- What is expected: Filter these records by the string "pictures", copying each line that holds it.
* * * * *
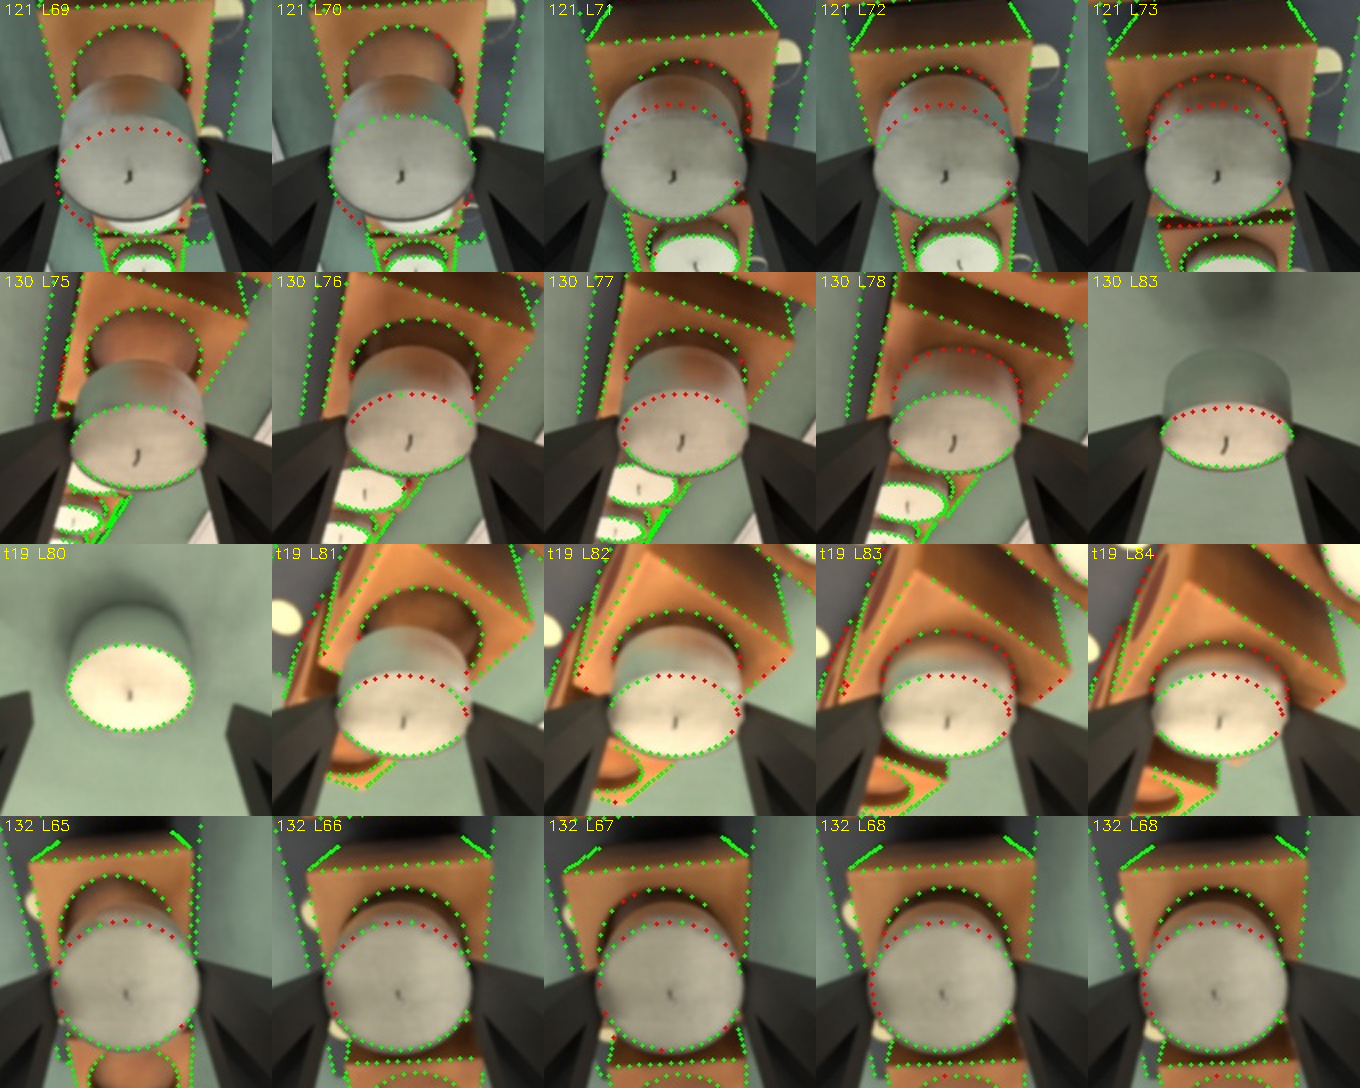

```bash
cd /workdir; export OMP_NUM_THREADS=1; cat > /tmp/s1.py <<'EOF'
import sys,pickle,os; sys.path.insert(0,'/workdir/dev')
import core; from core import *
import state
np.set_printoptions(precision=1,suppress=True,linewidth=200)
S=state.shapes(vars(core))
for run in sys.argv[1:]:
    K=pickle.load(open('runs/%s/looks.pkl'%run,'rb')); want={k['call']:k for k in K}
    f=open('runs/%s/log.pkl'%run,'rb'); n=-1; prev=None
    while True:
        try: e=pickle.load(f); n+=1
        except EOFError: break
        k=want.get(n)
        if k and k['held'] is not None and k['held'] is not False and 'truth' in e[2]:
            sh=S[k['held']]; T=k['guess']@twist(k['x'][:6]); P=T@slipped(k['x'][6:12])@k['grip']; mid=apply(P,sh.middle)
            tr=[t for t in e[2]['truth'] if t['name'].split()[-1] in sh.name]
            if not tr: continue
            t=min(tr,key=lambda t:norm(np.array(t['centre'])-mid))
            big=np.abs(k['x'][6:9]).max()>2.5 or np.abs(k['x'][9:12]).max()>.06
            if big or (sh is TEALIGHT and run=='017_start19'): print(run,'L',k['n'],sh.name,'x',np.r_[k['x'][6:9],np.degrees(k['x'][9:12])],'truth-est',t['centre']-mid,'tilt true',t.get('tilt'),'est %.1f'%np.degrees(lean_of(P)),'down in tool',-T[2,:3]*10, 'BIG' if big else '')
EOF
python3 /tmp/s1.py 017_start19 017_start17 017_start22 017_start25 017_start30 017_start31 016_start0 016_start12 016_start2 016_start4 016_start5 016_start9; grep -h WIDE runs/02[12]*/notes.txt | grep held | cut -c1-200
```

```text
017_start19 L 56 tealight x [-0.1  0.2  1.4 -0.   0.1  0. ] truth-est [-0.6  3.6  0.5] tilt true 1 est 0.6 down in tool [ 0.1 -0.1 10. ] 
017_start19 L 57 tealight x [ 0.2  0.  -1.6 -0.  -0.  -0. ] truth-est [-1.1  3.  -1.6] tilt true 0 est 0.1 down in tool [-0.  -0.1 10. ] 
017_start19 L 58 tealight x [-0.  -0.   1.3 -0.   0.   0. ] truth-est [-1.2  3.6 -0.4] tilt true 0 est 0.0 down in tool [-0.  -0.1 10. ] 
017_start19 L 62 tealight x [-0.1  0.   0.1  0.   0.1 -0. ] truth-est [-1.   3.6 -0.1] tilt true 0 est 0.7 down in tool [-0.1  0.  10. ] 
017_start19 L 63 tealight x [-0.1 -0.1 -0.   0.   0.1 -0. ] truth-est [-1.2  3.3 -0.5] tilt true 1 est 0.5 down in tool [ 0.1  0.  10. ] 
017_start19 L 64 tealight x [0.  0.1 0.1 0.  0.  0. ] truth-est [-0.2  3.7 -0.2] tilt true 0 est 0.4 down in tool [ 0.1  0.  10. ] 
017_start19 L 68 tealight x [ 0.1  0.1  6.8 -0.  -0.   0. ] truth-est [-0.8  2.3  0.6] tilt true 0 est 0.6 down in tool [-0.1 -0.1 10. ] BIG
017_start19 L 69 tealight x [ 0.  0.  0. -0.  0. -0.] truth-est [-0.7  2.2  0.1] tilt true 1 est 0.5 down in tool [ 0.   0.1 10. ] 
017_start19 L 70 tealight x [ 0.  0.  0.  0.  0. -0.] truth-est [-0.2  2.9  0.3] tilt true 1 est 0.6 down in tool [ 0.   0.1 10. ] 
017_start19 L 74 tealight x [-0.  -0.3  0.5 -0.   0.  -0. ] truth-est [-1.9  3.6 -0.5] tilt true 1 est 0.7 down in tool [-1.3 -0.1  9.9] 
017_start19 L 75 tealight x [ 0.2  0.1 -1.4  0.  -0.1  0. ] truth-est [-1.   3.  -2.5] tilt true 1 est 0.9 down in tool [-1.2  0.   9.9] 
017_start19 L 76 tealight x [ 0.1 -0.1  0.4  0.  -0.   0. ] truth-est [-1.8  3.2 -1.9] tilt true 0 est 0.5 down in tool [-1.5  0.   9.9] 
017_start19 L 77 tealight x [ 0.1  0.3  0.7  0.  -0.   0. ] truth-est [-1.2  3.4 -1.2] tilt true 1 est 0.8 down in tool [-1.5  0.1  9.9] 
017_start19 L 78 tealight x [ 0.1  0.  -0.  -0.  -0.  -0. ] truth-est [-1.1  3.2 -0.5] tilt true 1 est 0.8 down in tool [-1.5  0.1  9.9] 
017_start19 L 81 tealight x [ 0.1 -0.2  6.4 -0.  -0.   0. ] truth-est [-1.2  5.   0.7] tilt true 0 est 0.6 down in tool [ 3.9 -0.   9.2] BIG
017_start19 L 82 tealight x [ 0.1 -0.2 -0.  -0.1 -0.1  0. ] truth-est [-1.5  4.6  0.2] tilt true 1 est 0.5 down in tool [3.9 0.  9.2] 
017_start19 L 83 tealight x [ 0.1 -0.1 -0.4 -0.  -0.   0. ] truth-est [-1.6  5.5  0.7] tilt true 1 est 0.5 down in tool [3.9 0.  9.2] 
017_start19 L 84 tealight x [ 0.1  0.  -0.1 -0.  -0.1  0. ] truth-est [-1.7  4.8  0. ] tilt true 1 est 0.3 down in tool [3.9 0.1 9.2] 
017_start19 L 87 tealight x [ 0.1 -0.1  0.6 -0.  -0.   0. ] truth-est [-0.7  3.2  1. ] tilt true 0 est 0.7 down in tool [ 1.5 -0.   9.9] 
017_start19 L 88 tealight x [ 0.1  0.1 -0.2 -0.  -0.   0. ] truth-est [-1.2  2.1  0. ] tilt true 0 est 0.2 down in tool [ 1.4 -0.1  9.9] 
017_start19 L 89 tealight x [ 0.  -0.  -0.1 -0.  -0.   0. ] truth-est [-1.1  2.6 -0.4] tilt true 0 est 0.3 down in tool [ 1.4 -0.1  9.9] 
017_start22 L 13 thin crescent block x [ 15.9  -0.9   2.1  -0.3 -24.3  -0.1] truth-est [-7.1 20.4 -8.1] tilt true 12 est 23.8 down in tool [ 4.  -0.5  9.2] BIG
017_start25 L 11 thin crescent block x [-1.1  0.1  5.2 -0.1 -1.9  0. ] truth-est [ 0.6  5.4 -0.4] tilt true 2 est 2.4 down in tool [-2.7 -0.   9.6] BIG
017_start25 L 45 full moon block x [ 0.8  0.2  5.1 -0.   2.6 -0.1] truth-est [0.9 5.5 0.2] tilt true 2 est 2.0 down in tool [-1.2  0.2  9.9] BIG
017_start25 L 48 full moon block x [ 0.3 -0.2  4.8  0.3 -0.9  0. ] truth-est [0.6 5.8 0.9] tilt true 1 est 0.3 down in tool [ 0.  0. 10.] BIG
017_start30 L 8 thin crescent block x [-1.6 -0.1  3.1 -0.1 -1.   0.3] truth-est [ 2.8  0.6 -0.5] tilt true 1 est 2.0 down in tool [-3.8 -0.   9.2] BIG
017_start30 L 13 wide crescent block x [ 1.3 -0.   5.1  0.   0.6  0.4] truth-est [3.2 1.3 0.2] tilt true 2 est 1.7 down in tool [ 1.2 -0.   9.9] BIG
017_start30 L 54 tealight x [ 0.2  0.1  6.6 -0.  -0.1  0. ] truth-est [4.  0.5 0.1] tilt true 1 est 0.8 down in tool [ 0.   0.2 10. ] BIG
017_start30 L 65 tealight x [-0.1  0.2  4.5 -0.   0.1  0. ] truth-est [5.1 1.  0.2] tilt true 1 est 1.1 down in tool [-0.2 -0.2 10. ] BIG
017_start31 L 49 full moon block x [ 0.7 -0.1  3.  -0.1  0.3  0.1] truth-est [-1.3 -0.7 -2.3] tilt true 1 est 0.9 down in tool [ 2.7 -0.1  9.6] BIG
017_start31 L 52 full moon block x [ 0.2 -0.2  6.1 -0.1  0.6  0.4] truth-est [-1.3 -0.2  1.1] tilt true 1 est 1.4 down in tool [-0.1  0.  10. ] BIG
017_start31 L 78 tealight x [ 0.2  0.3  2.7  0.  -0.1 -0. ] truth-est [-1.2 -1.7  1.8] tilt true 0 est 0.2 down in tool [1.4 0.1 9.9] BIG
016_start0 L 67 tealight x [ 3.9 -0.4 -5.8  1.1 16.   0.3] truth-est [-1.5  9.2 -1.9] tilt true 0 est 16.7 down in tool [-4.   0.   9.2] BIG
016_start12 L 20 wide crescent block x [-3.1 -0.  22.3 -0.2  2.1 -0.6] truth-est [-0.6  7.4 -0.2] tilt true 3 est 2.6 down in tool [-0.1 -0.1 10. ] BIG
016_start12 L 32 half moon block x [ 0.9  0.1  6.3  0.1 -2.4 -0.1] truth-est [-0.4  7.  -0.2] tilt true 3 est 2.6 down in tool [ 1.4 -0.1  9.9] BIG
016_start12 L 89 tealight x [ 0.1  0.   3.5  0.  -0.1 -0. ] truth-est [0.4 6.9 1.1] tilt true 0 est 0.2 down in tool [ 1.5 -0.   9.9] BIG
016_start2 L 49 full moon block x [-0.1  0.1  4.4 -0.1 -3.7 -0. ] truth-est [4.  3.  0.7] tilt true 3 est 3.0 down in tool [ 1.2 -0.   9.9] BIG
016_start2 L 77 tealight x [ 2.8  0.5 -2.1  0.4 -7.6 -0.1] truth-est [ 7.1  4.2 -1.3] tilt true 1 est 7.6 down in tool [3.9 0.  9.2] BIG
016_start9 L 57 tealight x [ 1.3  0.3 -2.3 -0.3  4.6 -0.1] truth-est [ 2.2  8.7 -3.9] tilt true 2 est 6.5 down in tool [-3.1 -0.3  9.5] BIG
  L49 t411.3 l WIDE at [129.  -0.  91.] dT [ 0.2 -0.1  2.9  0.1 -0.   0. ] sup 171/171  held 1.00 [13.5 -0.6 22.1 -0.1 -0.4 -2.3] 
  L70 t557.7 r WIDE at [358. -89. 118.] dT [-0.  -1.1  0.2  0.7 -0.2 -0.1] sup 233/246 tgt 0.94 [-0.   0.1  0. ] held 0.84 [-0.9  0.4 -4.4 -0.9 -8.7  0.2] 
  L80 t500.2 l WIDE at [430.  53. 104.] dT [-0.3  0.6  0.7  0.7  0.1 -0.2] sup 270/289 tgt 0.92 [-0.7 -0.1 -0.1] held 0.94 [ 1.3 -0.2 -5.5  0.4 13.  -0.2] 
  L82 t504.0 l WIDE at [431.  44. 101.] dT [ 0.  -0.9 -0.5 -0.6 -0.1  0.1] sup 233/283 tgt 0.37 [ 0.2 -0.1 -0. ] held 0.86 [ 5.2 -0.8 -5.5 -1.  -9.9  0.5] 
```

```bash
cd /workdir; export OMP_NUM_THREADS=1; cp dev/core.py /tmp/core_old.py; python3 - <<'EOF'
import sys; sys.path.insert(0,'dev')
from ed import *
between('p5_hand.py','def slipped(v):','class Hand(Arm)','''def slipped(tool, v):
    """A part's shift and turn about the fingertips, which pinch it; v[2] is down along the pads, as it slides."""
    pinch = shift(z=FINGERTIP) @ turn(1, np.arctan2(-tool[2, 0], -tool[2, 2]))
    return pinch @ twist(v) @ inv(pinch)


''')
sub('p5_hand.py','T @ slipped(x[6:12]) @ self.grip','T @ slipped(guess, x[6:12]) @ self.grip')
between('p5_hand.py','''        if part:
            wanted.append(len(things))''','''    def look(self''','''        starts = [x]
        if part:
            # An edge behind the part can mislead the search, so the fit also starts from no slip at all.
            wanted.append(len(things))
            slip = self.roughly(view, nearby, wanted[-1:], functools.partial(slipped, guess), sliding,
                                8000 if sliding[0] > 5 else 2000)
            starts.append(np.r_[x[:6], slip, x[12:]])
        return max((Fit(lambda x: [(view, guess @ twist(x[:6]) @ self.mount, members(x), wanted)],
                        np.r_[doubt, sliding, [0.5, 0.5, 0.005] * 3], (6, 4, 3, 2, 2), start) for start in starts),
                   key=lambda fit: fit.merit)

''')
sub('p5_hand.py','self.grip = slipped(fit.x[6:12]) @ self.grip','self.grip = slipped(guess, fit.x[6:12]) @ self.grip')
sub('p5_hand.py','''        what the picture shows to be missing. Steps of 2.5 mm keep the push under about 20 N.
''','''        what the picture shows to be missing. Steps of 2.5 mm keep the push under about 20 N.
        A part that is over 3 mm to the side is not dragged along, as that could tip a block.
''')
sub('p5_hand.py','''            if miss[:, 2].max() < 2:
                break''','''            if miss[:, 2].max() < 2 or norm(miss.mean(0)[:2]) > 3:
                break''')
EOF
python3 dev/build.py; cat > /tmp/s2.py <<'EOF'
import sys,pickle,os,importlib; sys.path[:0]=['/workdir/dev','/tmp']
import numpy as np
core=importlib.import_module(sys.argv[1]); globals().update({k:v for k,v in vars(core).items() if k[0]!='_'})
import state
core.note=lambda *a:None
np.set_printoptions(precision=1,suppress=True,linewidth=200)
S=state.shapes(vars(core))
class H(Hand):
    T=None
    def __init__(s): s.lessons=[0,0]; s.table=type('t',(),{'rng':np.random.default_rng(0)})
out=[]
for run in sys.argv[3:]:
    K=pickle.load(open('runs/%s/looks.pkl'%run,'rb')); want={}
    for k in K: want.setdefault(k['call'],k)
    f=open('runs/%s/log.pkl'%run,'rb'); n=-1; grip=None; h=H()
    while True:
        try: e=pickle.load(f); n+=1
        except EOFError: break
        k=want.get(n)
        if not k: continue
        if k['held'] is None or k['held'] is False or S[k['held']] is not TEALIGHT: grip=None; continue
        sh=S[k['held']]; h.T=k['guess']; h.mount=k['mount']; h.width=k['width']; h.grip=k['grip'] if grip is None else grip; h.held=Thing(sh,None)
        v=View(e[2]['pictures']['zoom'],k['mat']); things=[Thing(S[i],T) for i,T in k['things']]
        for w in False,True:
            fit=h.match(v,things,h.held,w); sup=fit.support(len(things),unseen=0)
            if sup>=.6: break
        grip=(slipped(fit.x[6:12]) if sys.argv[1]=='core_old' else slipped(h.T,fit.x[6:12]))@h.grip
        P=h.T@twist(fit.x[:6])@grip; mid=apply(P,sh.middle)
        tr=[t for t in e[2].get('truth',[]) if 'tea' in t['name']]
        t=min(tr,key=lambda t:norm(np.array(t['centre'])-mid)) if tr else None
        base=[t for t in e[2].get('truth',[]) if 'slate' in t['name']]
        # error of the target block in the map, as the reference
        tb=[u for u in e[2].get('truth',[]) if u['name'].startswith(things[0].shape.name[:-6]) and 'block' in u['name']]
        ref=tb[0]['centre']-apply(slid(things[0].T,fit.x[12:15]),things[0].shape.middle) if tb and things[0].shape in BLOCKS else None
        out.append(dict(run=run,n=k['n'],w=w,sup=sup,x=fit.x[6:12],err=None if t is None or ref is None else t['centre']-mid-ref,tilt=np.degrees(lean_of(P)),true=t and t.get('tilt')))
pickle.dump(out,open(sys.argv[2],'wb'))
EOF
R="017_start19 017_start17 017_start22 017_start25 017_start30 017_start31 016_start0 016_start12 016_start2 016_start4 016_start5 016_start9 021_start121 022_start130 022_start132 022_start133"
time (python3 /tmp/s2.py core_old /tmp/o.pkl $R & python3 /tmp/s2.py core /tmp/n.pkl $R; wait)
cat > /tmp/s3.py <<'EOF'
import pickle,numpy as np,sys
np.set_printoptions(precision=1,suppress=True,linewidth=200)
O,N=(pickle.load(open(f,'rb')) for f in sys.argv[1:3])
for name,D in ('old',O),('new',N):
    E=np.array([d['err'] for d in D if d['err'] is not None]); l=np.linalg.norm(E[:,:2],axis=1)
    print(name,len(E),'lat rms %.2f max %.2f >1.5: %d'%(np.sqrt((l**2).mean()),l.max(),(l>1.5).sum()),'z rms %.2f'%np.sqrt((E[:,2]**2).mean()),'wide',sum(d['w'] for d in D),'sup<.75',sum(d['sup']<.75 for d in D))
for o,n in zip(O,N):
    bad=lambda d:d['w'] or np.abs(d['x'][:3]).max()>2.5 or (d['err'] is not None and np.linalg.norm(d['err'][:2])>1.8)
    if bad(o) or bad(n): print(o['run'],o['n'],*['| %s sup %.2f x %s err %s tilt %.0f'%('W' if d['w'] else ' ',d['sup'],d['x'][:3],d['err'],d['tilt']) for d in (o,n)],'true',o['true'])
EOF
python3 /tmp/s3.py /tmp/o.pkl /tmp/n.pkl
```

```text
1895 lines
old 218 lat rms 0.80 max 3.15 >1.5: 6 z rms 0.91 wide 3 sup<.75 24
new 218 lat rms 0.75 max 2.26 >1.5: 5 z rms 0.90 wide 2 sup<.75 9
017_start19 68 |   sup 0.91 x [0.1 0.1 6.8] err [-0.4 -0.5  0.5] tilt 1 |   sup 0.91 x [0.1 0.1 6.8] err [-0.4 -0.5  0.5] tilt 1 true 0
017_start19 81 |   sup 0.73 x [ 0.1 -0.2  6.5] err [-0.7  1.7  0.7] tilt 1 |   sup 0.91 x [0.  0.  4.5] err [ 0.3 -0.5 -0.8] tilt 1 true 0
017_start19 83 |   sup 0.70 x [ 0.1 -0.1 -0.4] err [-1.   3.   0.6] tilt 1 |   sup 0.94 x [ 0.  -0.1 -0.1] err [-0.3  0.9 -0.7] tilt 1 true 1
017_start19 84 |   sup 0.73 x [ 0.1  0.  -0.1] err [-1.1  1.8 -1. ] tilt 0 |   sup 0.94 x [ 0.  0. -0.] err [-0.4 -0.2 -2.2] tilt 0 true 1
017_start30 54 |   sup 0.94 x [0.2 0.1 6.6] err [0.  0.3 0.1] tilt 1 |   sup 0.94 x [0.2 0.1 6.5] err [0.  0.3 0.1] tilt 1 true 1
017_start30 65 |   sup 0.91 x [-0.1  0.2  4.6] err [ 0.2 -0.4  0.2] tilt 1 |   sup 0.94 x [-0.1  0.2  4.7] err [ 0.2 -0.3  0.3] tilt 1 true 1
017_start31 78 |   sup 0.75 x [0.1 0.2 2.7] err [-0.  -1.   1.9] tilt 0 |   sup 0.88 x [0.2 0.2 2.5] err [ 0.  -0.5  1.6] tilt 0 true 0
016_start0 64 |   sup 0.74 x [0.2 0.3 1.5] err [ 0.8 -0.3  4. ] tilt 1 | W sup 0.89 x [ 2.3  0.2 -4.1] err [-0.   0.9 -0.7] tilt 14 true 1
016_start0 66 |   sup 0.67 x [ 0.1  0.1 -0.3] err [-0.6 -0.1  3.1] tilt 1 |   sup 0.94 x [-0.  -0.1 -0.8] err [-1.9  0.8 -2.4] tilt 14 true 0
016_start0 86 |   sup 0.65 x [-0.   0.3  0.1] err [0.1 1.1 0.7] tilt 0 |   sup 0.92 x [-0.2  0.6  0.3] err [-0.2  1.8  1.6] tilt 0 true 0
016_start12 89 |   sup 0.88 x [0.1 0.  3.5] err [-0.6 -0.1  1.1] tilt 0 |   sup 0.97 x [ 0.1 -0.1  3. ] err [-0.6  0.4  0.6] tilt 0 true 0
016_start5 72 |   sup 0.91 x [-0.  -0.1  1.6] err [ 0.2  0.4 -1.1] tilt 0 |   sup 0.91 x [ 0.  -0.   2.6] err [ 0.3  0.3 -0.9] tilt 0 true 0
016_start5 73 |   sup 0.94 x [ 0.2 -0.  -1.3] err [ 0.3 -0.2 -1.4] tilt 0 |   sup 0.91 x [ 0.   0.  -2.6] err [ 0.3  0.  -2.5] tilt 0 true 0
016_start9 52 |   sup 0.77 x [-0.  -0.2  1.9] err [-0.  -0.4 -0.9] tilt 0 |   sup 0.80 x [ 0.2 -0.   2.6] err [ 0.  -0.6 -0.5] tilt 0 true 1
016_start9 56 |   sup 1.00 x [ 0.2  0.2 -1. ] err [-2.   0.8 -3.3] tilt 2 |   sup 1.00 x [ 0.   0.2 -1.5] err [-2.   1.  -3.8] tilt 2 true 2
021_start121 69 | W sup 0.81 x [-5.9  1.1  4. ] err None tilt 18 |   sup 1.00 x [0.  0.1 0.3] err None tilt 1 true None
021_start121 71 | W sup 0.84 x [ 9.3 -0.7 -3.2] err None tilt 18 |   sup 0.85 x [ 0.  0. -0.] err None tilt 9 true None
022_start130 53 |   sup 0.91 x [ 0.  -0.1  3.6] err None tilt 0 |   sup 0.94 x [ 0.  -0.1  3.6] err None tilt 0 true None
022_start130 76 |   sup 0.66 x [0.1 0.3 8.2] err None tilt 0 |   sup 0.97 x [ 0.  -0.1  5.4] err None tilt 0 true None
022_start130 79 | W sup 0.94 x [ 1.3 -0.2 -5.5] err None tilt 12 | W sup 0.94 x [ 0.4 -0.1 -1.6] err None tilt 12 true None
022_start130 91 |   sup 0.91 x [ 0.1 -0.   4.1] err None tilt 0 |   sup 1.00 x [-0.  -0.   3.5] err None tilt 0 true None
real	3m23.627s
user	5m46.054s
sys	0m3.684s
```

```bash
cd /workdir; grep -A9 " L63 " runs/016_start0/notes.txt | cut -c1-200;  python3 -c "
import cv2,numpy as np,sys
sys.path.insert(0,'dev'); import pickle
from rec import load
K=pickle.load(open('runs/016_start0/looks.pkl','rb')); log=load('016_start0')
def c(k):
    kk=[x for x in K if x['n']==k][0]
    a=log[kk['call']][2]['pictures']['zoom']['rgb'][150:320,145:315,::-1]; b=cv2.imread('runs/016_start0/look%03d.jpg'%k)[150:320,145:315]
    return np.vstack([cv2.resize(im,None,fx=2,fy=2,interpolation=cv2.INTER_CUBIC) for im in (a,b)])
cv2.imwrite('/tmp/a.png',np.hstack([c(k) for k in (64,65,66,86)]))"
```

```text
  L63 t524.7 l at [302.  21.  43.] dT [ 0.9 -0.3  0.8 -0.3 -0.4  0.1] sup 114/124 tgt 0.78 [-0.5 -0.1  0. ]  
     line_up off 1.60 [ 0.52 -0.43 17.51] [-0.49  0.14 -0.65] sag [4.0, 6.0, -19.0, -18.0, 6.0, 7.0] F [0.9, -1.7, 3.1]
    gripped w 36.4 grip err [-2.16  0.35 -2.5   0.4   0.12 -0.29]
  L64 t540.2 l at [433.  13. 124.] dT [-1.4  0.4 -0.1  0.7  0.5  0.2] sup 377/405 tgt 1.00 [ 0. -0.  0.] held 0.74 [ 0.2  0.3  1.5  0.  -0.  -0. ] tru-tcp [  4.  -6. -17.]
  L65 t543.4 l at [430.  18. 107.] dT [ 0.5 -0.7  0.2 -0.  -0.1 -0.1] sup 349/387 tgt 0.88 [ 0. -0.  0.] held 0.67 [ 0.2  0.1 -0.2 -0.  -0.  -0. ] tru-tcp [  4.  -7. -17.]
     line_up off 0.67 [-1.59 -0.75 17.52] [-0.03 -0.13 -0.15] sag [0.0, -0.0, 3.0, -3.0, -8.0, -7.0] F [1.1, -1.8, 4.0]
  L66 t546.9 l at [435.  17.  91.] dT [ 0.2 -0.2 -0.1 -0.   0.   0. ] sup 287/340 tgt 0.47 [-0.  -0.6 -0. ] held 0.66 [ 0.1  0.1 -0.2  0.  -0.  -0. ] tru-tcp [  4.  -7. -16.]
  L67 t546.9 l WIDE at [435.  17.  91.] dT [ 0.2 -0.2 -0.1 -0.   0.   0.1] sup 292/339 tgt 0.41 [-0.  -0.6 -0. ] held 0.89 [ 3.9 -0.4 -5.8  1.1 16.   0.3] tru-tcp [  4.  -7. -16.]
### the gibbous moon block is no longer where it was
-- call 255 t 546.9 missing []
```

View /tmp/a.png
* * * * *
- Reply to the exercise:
        v=View(e[2]['pictures']['zoom'],k['mat']); things=[Thing(S[i],T) for i,T in k['things']]
    a=log[kk['call']][2]['pictures']['zoom']['rgb'][150:320,145:315,::-1]; b=cv2.imread('runs/016_start0/look%03d.jpg'%k)[150:320,145:315]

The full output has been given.